Akmal menuturkan dirinya sempat dititipkan uang sebesar Rp700 juta oleh mendiang Arief Rivai, namun ia sempat menolaknya dan memberikan uang tersebut kepada manajer keuangan PT PCM. Uang tersebut katanya akan digunakan untuk mengurus perizinan pelabuhan. Namun, Rp400 juta diambil kembali oleh Arief dan sisanya Rp300 juta digunakan untuk mengurus perizinan.
“Uang (Rp700 juta) untuk perizinan pelabuhan mengenai zonasi pantai selanjutnya saya keberatan ketitipan uang itu karena karakter Pak Arief orangnya emosional, gimana kalau dititipkan ke manajer keuangan. Uang Rp300 juta diserahkan ke ibu Kokom dan ke Prof Handoyo dari ITB untuk pengurusan izin,” tuturnya.
Terkait dirinya menerima uang Rp70 juta dan 1.920 USD, ia mengatakan Rp70 juta itu uang yang diberikan kepada terdakwa Aryo untuk membeli mobil Mitsubishi, tapi harga yang disepakati Rp52 juta. Kemudian, untuk uang 1.920 USD merupakan uang saku saat melihat kapal tunda di Singapura.
Akmal juga menerangkan, pada tahun 2019 ia sempat mengadakan bakti sosial untuk Covid, terdakwa mengatakan ingin ikut menyumbang uang Rp5 juta, tapi Aryo malah mentransfer Rp55 juta. Akmal menolaknya, namun saat akan dikembalikan, rekening si pengirim diketahui bukan milik Aryo sehingga ia mentransfernya ke pengacara PT PCM.

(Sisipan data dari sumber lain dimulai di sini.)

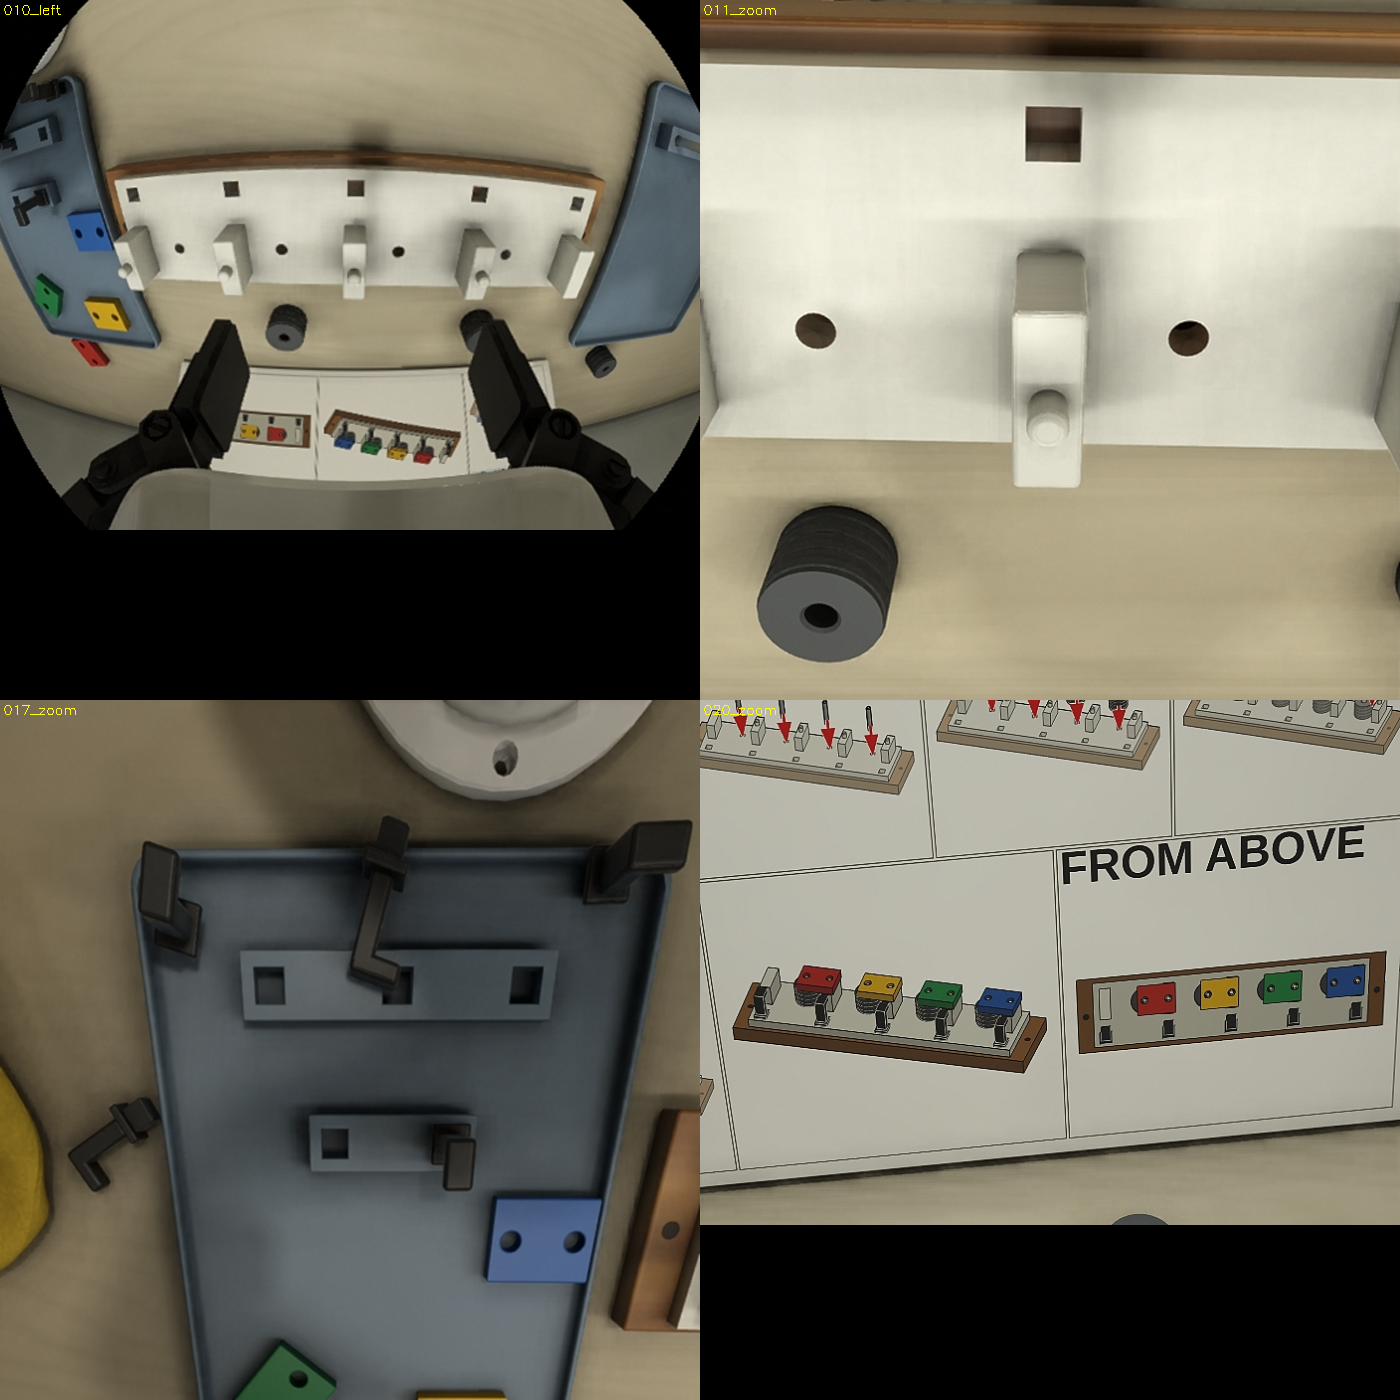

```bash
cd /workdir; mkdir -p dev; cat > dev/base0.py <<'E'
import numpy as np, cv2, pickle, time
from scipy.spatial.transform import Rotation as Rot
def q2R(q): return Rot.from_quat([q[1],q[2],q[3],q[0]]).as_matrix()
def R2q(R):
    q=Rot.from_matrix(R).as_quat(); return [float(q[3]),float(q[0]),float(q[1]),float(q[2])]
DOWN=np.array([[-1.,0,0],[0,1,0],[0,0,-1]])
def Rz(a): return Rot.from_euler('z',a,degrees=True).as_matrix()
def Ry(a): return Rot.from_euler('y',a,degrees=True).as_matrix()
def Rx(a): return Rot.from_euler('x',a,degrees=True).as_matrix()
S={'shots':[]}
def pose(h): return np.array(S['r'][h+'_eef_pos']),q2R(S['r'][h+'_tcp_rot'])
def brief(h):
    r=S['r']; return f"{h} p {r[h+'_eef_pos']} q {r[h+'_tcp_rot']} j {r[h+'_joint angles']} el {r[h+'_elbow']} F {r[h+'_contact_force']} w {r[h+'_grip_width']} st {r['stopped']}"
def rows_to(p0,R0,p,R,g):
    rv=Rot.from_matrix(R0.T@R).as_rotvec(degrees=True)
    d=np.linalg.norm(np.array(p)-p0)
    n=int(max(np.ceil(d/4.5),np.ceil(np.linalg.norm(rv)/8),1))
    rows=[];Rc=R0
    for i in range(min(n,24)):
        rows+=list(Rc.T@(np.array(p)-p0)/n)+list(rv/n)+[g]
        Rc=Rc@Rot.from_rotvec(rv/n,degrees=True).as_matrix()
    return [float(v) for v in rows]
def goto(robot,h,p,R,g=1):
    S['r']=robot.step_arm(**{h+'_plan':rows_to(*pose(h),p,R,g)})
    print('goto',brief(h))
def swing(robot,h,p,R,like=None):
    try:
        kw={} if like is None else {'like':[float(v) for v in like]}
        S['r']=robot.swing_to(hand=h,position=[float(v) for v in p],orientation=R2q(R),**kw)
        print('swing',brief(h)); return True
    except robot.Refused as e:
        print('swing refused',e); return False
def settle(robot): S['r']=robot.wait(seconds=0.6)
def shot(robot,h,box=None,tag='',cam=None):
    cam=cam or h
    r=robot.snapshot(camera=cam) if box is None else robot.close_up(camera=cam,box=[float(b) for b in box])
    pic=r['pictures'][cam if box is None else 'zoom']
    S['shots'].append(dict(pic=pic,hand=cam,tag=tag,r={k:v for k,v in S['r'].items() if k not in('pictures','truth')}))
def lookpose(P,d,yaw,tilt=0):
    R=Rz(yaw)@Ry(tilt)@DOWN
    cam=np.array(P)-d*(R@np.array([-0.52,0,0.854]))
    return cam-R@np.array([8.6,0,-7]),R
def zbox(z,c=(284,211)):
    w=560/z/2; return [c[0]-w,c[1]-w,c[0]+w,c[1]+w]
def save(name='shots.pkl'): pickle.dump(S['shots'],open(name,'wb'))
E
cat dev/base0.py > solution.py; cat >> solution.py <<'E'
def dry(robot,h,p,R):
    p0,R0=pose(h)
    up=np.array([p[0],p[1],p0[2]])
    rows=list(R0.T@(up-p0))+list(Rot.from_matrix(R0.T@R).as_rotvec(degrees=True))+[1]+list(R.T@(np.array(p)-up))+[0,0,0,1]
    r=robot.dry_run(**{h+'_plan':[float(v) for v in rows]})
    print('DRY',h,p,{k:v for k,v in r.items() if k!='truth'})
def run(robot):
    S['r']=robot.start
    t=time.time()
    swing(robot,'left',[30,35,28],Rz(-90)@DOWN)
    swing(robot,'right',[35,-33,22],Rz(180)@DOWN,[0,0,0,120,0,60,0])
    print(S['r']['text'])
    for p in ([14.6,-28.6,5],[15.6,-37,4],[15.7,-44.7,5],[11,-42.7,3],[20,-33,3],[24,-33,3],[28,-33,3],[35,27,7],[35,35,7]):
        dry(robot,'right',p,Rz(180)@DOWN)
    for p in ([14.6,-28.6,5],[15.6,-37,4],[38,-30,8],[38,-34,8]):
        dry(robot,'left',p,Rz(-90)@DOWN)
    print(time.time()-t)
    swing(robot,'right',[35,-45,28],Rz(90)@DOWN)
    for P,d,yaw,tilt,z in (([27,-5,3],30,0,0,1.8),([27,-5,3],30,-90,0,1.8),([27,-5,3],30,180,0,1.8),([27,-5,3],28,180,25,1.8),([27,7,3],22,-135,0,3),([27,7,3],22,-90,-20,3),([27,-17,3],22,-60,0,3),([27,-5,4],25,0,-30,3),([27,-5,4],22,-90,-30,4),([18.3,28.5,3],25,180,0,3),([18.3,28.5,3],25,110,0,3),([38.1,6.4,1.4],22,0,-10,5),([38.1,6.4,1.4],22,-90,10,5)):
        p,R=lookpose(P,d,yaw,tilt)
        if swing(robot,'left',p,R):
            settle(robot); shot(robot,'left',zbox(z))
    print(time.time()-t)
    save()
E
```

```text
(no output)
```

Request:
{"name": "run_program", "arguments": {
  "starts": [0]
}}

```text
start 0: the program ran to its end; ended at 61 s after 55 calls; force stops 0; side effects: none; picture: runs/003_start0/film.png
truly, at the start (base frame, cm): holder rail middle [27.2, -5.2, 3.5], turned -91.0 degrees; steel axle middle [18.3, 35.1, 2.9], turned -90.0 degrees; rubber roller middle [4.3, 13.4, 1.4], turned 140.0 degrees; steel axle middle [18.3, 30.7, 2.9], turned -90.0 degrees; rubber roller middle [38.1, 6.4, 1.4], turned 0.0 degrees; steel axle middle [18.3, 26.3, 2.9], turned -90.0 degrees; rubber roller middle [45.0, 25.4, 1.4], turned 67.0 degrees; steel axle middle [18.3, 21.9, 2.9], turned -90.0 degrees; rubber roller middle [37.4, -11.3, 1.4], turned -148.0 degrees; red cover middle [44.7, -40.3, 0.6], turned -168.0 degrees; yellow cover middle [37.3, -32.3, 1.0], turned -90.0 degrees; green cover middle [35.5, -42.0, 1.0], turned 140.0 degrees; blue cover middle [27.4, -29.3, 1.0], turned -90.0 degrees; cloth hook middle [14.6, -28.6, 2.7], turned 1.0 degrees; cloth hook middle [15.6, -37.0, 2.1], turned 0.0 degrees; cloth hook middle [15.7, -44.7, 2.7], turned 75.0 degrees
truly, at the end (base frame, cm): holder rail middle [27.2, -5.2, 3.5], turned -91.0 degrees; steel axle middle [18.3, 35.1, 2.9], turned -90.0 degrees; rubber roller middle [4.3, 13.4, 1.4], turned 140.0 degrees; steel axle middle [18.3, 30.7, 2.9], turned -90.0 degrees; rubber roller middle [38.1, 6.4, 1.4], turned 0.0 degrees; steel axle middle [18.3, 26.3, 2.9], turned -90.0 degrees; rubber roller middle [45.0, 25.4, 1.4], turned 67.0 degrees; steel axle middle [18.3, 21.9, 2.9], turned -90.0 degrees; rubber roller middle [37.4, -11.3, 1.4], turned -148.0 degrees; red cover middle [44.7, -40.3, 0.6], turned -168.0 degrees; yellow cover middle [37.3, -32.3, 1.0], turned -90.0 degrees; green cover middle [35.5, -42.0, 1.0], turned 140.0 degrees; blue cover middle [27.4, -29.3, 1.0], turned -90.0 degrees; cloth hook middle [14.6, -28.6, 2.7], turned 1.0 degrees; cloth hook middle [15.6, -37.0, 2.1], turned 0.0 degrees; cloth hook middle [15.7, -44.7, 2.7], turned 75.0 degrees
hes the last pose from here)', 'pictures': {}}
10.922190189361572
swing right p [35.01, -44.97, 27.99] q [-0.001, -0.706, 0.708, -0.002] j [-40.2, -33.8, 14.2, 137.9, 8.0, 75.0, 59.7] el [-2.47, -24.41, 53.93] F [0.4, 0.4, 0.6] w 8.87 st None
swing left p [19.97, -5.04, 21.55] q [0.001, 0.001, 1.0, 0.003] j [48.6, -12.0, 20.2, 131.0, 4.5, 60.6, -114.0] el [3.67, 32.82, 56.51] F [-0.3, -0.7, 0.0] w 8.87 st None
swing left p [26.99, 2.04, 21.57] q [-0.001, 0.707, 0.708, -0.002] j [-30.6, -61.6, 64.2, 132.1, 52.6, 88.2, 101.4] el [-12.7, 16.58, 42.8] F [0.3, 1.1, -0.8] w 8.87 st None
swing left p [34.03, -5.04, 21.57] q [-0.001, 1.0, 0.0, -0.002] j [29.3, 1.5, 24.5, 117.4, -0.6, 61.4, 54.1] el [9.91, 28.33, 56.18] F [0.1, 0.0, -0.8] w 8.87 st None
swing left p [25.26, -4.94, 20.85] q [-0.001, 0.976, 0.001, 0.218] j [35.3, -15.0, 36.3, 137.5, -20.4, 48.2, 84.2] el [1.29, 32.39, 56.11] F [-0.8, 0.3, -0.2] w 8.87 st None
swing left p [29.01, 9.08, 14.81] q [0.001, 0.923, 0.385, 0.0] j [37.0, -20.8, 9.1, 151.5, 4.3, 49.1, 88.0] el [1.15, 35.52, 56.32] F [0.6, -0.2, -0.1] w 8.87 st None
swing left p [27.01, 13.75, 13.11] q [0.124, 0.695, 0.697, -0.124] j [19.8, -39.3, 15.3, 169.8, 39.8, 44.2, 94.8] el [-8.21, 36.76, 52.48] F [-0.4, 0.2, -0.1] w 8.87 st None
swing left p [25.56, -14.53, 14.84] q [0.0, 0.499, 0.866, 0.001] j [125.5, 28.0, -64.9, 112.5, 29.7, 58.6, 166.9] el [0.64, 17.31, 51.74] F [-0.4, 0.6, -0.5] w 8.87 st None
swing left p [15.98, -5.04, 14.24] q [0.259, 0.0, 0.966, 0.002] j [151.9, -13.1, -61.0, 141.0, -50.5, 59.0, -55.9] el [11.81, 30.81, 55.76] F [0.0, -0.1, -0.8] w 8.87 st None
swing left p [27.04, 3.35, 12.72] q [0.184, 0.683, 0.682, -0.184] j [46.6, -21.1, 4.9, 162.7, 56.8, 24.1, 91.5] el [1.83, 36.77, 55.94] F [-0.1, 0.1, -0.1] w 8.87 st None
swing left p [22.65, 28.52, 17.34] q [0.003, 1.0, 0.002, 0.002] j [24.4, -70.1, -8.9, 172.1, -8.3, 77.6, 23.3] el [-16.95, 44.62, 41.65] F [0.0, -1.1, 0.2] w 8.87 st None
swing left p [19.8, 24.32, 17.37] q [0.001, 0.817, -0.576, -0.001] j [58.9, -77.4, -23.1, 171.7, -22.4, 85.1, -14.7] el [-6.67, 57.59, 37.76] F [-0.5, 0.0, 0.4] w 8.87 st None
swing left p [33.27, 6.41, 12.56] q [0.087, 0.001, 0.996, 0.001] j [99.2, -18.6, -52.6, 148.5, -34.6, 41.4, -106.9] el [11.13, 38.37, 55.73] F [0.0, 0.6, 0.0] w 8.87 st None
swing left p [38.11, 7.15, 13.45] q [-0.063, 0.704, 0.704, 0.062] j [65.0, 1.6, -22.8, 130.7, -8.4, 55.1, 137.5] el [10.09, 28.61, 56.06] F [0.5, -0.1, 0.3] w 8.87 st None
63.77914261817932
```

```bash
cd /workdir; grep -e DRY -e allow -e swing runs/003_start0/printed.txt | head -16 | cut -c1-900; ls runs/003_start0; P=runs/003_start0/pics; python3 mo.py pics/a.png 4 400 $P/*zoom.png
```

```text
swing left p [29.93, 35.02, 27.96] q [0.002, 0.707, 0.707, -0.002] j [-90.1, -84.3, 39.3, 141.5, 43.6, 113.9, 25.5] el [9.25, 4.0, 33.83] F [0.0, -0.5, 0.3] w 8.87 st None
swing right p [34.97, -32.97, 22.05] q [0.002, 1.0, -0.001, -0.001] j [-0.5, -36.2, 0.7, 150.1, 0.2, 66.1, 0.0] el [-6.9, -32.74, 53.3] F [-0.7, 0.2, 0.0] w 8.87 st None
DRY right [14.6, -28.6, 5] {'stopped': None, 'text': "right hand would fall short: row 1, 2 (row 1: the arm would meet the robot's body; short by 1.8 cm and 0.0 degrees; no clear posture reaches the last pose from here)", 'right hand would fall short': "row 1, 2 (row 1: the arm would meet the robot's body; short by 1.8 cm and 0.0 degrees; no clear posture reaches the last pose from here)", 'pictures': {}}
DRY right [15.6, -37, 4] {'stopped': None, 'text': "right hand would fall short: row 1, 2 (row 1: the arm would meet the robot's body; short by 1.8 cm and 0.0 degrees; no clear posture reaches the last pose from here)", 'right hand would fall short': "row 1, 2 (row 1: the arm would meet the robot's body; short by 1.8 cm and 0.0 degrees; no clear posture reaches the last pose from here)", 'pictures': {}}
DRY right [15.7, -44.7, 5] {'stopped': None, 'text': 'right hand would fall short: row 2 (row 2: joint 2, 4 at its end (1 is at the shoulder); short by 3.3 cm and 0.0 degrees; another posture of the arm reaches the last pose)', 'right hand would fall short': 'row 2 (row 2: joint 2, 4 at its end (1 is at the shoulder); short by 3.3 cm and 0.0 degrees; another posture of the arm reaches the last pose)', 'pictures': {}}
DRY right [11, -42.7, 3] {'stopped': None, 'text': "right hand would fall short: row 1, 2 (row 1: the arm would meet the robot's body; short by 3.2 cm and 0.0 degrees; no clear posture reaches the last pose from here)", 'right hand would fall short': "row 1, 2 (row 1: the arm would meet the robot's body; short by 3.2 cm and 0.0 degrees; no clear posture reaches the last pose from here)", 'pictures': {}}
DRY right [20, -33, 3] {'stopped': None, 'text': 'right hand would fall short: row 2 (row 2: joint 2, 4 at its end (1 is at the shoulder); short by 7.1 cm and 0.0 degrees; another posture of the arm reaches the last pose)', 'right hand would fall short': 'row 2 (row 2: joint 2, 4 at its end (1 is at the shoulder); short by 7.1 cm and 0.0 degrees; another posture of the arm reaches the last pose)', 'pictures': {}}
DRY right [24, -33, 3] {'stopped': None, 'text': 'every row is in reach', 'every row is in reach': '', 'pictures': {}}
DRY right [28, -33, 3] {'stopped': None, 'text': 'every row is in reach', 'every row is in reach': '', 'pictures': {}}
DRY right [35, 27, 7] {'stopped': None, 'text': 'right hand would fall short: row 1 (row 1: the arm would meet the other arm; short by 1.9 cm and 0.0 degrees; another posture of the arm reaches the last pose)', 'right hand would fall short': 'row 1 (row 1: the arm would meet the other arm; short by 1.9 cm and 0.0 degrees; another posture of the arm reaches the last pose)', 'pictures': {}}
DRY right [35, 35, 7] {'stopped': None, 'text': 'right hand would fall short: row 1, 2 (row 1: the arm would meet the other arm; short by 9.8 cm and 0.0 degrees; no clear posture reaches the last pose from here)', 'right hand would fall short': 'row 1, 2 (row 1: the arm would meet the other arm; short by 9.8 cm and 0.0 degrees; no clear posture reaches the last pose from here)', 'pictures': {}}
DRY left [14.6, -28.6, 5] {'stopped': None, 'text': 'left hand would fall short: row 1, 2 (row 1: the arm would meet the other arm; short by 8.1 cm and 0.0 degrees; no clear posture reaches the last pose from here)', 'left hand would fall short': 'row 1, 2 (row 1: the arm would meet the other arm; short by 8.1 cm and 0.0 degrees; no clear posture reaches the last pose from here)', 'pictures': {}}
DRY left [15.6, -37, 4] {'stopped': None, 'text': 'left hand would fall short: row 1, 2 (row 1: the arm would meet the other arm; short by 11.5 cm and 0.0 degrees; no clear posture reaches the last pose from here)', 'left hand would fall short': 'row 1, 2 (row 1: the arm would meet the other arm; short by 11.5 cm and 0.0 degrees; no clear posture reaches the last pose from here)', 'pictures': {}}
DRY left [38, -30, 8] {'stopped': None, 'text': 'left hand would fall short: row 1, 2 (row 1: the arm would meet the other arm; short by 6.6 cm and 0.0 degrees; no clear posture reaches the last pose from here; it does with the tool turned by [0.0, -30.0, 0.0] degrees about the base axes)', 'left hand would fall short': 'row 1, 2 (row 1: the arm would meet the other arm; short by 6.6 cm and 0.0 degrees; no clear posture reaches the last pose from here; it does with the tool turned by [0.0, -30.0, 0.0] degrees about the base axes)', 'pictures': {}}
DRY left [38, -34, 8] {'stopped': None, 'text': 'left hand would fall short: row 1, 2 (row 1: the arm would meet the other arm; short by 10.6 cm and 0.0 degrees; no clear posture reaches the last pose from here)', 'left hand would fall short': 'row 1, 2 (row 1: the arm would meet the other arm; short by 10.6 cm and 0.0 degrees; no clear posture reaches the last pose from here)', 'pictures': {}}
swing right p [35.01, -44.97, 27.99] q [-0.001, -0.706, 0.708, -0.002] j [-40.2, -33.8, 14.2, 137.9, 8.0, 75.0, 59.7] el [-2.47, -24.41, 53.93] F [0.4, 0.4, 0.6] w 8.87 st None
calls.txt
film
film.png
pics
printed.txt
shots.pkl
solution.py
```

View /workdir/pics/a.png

“Saudara Aryo nelpon saya (mau) ikutan (sumbang) Rp5 juta (tapi) beliau mentransfer Rp55 juta. Kata beliau itu buat anda saya mau transfer balik ternyata bukan dari rekening Aryo terus saya kirim Rp50 juta ke saudara Ikbal (pengacara PT PCM),” imbuhnya.
Saat ditanya hakim siapa yang paling bertanggung jawab terkait perkara ini, Akmal mengatakan Direktur Utama lah yang paling bertanggung jawab. “Yang paling bertanggung jawab ya pasti direktur utama,” pungkasnya.
Akmal menjelaskan bahwa dirinya merupakan orang yang menentang proyek patungan tersebut. Bahkan pada pencairan tahap pertama sebesar Rp14 miliar pun dirinya pada saat itu tidak menandatangani berkas.
Kemudian pada pencairan tahap kedua, ia mengaku didatangi Lidia selaku manajer keuangan yang memohon dirinya untuk menandatangani berkas. Lidia datang sambil menangis dan memohon-mohon.
“Tau ada pencairan manajer keuangan datang 19 April 2020 memohon sambil menangis, minta tandatangan. Pencairan pertama tidak tau, yang kedua sudah cair baru tandatangan. Nangis (Lidia) untuk minta tandatangan mengetahui,” tambahnya.
Akmal juga sempat mempertanyakan terkait tidak kunjung adanya kapal tunda kepada Arief Rivai. Tapi Arief malah marah dan mengatakan dirinya siap pasang badan.
“Eggak datang (kapal). Jadi pada waktu itu ada Covid (alasan kapal tidak datang) ada surat dari PT AM Indo Tek, tau dari Dirut kapal tidak datang karena Covid. Kami menyampaikan dan menanyakan ke Dirut, Dirut marah-marah, katanya saya yang pasang badan,” jelasnya.
Dirinya juga menerangkan pernah mendengar ada perbincangan antara Arief dan mantan Walikota Cilegon Edi Ariadi mengenai pengembalikan uang ke PT AM Indo Tek.
“Edi dan Arief (dalam pertemuan) akan mengembalikan uang ke PT AM Indo Tek (mendengar percakapan). Pak Edi memarahi pak Arief, pengakuannya Rp3 miliar,” terangnya
Akmal juga mengatakan dirinya disuruh Arief untuk menjual aset lapangan tembak milik Arief untuk mengembalikan uang tersebut.
“(Disuruh) menjual lapangan tembak di Cibeber kurang lebih Rp4 miliar. Kemudian menawarkan rumah di Yogyakarta,” ungkapnya.